Council sacks plastic bag ban
2 a.m. bar hopes also silenced
By NICOLE YOUNG, Staff Writer
Paper or plastic remains a valid question in Annapolis after the City Council bagged a bill last night that would have banned the crinkly carryalls from local grocery stores and retailers. And the hopes of some downtown bar owners were dashed when a bill that would have allowed them to stay open past midnight didn't survive the council's last call.
Alderman Sam Shropshire's bill banning the distribution of plastic bags within city limits with fines up to $500 was replaced with a softer, broader bill.
The replacement, introduced by Mayor Ellen O. Moyer and co-sponsored by four other aldermen, effectively killed Mr. Shropshire's ban and dashed the hopes of area environmentalists who hoped Annapolis would become the first municipality in the nation to completely ban the bags.
"Bans should always be a last resort, not a first resort," said Alderman Ross Arnett, D-Ward 8, who co-sponsored the mayor's bill.
Ms. Moyer's bill instead establishes an environmental review committee to encourage the review of residential and business practices and policies. The environmental review committee will be made up of department heads from the Department of Neighborhood and Environmental Programs, Public Works, Central Services and Recreation and Parks. They will review existing city practices relating to compost, recycling and reusable materials.
"The bag ban would do nothing to reduce our carbon footprint," Ms. Moyer said.
Mr. Shropshire, D-Ward 7, called the revised bill a "cop-out" and vowed to re-group with his environmental team and add amendments to Ms. Moyer's bill, which has a public hearing in December.
About a dozen people spoke on Mr. Shropshire's bill during the public reports portion of council agenda last night, including representatives from Safeway and the Progressive Bag Alliance. They requested the council kill the bag bill.
Mr. Shropshire was visibly shaken by the decision from the council to replace his bill as he went into the hallway of City Hall to discuss the next move with his environmental team.

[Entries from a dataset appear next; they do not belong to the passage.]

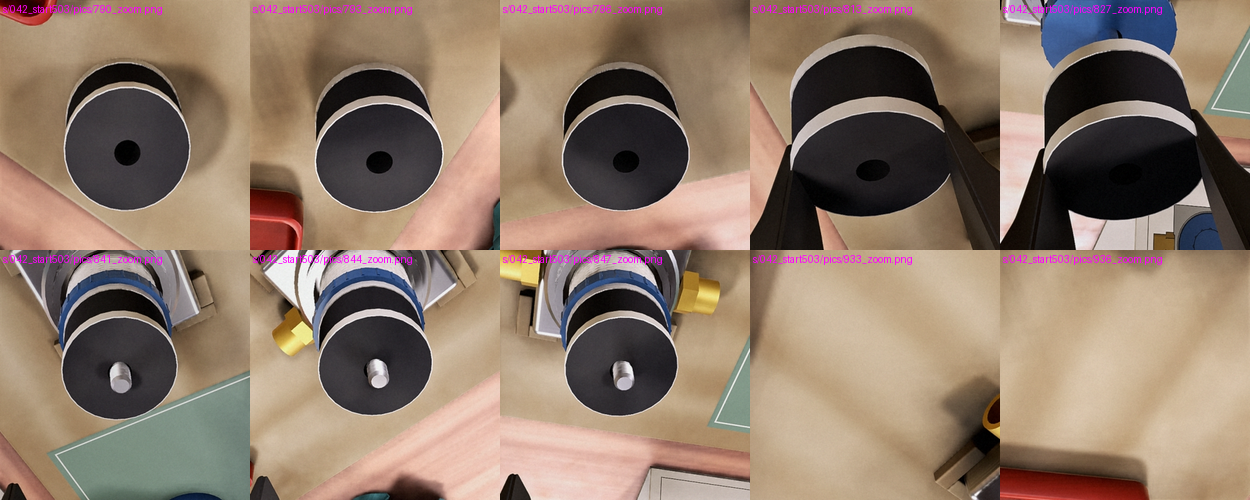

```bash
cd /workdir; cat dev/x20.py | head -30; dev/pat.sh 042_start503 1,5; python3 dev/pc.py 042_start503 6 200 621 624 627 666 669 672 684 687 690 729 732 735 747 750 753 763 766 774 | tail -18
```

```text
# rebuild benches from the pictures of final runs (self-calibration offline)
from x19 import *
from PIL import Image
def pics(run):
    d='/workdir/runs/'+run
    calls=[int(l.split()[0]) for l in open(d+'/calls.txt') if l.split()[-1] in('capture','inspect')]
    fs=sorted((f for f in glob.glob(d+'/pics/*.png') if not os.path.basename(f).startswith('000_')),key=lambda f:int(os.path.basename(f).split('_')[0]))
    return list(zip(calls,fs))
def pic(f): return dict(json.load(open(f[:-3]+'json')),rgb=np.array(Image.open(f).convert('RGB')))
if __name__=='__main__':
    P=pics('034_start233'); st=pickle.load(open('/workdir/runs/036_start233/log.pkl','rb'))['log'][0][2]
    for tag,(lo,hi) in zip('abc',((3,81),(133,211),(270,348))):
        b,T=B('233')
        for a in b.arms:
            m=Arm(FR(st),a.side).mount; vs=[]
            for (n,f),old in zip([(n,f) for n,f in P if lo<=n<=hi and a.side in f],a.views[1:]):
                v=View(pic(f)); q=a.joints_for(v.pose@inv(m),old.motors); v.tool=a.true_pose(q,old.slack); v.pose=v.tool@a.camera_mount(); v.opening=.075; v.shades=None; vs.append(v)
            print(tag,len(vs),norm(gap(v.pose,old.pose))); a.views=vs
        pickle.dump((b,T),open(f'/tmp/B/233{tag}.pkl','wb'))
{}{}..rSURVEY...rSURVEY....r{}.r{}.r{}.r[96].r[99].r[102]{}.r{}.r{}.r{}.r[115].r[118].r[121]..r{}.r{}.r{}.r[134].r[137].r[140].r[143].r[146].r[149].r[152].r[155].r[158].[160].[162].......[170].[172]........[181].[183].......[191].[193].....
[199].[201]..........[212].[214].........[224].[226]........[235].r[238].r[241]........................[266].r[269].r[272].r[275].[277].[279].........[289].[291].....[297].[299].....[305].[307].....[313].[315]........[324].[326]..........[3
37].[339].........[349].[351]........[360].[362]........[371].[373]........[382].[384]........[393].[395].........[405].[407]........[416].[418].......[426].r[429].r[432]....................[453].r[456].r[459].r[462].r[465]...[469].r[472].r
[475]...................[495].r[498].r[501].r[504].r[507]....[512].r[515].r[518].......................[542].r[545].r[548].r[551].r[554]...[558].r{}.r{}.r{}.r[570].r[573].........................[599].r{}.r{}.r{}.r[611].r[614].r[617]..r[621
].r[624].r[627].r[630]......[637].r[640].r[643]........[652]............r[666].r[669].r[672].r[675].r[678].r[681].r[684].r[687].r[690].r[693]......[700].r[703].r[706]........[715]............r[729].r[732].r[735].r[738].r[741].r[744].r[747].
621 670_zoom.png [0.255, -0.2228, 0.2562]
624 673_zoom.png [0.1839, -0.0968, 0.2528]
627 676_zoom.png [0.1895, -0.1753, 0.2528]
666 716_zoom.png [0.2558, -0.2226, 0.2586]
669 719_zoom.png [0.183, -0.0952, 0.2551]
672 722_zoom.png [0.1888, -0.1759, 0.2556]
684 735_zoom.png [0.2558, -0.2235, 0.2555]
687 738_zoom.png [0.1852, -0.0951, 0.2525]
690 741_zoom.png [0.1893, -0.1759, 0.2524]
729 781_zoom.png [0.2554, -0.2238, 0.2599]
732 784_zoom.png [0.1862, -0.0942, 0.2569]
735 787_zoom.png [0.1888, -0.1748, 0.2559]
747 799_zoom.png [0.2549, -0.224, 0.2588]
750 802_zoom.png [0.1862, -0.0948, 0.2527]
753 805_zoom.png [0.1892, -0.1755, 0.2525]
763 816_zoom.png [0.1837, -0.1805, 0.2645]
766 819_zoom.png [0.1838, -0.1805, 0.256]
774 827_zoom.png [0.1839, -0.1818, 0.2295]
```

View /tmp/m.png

"The industry-paid purveyors of environmental misery have scored a point," he said. "The new legislation considers some good things, but does not consider the environmental issue for which so many have worked long and hard. This new piece of legislation has no reference to plastic checkout bags and in many instances calls for the city to do what it's already doing."
2 a.m. curfew
A bill introduced earlier this year by Alderwoman Classie G. Hoyle, D-Ward 3, that would have allowed alcohol-serving establishments to remain open until 2 a.m. died last night after aldermen did not pass the bill on second reading.

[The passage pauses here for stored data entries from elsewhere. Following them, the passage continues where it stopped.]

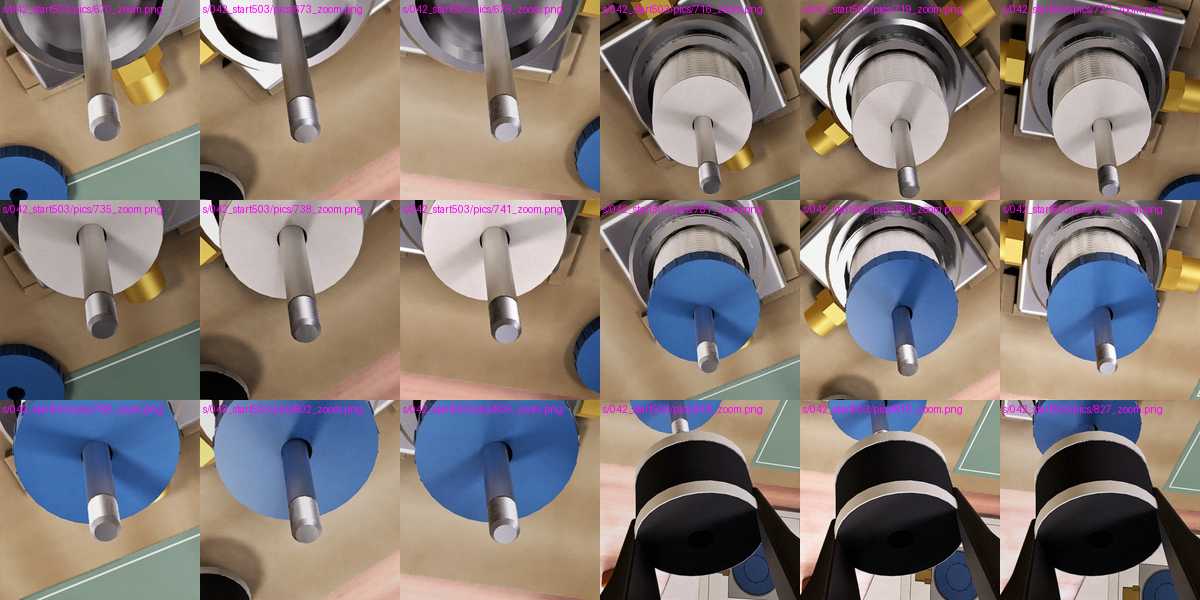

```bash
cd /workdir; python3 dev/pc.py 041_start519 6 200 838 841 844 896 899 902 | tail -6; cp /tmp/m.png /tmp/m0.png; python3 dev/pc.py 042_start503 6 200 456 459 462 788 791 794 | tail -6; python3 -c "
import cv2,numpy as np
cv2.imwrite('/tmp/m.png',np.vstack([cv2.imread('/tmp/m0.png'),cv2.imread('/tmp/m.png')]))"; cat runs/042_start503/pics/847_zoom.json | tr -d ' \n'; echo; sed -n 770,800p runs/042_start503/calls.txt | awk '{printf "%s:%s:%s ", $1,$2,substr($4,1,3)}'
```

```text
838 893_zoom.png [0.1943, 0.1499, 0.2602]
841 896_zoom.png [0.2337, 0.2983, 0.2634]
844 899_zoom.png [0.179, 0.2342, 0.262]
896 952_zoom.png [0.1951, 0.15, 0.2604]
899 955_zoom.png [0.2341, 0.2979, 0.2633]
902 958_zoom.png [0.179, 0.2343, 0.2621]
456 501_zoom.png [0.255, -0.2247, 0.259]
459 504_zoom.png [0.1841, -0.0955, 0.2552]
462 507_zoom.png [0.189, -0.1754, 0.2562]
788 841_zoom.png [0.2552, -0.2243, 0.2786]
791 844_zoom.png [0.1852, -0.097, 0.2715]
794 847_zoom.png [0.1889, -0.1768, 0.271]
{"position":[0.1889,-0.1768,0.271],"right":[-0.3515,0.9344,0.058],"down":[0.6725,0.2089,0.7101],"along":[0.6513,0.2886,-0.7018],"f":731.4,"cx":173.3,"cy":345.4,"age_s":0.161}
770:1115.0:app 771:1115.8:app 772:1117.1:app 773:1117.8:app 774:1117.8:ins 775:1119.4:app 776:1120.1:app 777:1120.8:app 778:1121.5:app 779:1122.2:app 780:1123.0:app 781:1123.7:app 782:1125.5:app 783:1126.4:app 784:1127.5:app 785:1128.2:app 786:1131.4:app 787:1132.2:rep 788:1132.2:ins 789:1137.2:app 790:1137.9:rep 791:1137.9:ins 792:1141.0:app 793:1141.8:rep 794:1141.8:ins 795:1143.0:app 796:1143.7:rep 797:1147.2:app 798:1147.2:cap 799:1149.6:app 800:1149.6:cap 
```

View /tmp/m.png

Mrs. Hoyle attempted to postpone the measure until after the passage of the city's comprehensive plan sometime next year, citing a need for more studies and more research. But after the council split on the postponement of the measure, the bill died on the floor.
She called for more study and more work with the police department on enforcement downtown, saying the upcoming comprehensive plan would be able to provide more information on how to better address the call.
"Nothing stays the same," she said. "We need to look at other factors. We're talking about the entire city of Annapolis and we need to study this more."
Alderman Richard Israel, D-Ward 1, who has been highly vocal against the call to more late-night liquor licenses, called the bill "narrowly focused" and said he favored revisiting the Ward One Sector Study, which 15 years ago established that no more 2 a.m. would be allowed in the Historic District.
The 1993 Ward One Sector Study resolution banned new 2 a.m. licenses in the C2 commercial zone covering Main Street. It was a city decision considered a truce in the so-called "bar wars" that waged for years among downtown residents who still say late bar hours cause rowdiness, broken bottles and smashed flower pots.
But a handful of drinking establishments, including Castlebay and Sly Fox Pub, still cry foul over their midnight closing times. They say being forced to close at midnight while their neighbors stay open until 2 a.m. means the difference between mere survival and prosperity.
Bar owners said approval of the bill would mean all of the restaurants and bars in the city are following the same guidelines and competing on an equal footing.
"There have been no new arguments over 20 years," Mr. Israel said. "This needed to be taken off the table."